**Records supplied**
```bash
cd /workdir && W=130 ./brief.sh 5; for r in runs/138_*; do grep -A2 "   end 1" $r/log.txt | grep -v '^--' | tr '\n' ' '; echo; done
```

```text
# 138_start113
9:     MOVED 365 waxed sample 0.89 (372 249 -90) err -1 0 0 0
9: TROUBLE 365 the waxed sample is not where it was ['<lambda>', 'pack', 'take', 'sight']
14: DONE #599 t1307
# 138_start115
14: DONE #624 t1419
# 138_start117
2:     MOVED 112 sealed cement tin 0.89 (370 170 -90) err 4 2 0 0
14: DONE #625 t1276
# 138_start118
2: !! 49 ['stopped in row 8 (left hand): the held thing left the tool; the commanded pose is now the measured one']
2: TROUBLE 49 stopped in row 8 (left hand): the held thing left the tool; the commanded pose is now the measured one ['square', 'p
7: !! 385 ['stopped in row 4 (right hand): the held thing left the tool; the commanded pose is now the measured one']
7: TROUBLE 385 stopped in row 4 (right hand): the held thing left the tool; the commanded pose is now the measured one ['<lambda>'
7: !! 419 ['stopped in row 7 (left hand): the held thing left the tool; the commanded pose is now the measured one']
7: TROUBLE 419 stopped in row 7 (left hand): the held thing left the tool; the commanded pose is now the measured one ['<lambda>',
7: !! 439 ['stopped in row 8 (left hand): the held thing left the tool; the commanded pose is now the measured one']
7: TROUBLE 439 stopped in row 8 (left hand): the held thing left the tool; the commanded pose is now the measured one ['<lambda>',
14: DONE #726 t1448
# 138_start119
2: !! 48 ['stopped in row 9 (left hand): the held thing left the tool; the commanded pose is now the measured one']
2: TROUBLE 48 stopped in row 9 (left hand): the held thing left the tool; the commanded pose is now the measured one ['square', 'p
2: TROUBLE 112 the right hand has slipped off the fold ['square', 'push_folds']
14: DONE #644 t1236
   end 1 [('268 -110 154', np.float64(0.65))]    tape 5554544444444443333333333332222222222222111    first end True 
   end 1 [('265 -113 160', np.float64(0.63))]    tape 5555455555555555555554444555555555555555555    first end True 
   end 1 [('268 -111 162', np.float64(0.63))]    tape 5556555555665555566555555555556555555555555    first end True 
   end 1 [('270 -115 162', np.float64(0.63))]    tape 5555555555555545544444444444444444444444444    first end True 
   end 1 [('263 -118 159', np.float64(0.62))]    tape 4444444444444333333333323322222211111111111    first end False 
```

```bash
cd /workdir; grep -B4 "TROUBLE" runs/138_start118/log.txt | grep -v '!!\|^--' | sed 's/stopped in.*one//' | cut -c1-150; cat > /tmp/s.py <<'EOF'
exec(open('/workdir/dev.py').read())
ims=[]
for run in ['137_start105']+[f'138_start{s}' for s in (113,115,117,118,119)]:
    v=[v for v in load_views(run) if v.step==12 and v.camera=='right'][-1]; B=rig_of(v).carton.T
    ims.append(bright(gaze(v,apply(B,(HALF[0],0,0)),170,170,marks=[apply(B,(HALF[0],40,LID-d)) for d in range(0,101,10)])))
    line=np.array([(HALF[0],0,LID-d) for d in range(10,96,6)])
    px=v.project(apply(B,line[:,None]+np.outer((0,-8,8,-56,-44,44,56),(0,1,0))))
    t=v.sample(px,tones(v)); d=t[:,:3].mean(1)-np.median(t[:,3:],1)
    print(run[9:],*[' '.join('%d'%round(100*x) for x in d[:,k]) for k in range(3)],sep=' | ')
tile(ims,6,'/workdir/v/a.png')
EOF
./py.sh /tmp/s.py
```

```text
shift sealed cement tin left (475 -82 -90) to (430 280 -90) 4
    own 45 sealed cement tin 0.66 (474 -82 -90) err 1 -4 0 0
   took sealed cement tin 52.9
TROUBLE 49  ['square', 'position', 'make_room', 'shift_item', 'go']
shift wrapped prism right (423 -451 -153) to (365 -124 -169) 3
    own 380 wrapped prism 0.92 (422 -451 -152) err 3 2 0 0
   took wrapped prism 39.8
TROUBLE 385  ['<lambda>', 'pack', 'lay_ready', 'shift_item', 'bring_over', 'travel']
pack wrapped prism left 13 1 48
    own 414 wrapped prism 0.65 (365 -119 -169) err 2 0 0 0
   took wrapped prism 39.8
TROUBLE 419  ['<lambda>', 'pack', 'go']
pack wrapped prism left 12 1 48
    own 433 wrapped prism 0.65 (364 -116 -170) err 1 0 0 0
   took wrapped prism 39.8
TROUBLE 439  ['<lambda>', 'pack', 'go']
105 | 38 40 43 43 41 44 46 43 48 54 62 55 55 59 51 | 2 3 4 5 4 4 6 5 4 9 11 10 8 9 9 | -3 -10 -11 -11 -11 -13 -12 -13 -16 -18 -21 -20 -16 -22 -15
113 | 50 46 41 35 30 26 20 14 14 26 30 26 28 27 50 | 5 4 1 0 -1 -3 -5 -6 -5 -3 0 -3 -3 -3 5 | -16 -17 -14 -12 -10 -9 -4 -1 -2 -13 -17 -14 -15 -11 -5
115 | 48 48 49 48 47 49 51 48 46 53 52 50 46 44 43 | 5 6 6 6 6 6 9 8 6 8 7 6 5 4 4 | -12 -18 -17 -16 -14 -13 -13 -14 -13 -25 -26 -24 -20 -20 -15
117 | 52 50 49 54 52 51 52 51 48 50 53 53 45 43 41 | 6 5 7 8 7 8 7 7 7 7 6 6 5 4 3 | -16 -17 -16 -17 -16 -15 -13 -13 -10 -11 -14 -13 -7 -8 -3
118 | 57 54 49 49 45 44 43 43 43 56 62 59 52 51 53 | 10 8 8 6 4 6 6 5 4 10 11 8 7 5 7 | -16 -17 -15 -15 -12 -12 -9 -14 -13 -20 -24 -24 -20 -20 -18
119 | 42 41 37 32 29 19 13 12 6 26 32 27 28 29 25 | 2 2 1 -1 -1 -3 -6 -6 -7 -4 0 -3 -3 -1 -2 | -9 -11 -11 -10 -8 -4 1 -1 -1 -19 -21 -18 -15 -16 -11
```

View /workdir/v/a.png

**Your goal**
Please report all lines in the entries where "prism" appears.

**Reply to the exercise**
shift wrapped prism right (423 -451 -153) to (365 -124 -169) 3
    own 380 wrapped prism 0.92 (422 -451 -152) err 3 2 0 0
   took wrapped prism 39.8
pack wrapped prism left 13 1 48
    own 414 wrapped prism 0.65 (365 -119 -169) err 2 0 0 0
   took wrapped prism 39.8
pack wrapped prism left 12 1 48
    own 433 wrapped prism 0.65 (364 -116 -170) err 1 0 0 0
   took wrapped prism 39.8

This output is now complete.